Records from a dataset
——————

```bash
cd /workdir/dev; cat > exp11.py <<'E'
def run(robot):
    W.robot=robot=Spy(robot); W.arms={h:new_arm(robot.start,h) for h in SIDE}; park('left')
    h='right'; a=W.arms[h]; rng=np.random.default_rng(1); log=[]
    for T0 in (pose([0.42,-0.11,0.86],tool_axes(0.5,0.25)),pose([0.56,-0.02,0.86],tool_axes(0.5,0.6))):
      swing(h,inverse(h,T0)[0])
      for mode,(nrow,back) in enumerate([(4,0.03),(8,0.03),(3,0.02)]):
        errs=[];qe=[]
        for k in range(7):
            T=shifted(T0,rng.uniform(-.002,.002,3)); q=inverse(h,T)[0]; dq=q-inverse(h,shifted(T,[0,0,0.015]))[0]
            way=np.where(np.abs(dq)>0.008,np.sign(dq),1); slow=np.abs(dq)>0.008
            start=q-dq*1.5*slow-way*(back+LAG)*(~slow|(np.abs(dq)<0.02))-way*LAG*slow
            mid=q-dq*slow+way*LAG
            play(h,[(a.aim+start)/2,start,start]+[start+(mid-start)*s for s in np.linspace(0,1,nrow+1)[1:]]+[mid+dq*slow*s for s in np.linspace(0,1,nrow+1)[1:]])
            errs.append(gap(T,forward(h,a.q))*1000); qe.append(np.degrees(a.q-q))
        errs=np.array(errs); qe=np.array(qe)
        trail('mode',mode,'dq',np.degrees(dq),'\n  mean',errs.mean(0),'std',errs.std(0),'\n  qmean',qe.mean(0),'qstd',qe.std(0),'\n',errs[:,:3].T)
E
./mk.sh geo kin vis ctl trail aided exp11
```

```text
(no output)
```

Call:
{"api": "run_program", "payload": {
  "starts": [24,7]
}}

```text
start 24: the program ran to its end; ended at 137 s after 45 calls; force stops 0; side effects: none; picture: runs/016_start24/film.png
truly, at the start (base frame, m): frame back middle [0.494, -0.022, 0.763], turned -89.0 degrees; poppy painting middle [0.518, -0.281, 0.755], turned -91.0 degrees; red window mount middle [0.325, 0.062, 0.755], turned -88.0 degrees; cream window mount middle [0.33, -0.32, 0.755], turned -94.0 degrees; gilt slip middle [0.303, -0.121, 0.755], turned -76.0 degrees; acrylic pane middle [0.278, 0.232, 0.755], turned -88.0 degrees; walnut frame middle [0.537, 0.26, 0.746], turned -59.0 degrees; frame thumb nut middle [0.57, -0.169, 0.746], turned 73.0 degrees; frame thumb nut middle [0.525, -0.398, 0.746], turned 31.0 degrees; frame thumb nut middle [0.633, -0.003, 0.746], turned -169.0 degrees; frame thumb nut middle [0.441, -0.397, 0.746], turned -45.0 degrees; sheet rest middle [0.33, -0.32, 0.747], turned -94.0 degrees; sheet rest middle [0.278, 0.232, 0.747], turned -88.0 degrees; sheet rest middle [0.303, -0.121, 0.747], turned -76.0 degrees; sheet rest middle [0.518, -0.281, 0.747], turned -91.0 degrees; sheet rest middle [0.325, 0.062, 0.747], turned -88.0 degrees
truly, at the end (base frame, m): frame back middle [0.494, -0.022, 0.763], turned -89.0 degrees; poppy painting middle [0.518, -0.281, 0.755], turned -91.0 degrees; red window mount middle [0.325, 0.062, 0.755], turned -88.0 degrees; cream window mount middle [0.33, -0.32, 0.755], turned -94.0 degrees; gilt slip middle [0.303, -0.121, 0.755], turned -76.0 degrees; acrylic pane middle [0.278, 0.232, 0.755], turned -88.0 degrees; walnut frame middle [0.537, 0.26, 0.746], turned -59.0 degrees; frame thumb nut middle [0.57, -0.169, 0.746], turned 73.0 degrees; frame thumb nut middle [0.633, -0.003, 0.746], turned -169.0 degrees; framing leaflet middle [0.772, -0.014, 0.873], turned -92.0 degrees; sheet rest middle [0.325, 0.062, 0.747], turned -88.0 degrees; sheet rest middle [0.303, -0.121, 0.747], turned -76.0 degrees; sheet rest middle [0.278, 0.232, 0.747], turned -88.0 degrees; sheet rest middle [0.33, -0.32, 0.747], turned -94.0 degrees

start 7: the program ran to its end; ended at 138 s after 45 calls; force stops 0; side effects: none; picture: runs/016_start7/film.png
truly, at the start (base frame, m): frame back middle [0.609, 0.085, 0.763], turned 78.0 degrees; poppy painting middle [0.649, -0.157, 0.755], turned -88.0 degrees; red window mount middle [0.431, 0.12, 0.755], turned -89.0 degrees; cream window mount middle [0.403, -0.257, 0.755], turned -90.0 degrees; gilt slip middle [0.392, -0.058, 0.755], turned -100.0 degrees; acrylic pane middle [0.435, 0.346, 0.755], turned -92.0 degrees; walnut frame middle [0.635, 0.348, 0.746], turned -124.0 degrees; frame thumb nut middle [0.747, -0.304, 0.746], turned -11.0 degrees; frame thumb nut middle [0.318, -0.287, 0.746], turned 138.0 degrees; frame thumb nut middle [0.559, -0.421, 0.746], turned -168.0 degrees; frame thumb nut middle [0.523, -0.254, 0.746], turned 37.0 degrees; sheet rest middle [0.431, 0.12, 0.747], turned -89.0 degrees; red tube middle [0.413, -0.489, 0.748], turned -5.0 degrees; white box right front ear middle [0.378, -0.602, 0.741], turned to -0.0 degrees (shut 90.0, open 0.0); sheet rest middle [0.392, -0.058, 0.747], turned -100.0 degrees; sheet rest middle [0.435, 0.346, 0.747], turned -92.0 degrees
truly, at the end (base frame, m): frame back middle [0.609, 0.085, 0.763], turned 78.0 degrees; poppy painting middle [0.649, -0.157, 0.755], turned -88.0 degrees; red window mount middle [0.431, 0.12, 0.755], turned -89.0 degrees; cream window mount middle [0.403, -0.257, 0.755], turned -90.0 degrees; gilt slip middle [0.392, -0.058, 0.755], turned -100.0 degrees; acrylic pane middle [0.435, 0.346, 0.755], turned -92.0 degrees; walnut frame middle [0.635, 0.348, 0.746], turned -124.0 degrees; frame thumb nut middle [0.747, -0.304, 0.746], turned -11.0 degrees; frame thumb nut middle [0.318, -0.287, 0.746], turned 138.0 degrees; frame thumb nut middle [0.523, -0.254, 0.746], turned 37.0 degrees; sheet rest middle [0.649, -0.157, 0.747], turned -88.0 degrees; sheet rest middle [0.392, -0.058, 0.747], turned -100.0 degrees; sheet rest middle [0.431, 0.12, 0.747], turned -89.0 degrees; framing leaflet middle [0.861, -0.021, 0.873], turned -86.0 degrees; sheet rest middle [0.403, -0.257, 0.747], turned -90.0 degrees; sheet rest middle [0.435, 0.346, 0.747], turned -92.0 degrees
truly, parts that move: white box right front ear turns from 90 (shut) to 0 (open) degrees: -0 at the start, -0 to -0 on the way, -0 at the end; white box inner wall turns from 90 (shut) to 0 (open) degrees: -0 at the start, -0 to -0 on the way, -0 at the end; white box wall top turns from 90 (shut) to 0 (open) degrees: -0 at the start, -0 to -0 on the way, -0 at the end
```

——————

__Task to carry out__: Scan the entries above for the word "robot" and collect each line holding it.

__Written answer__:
def run(robot):
    W.robot=robot=Spy(robot); W.arms={h:new_arm(robot.start,h) for h in SIDE}; park('left')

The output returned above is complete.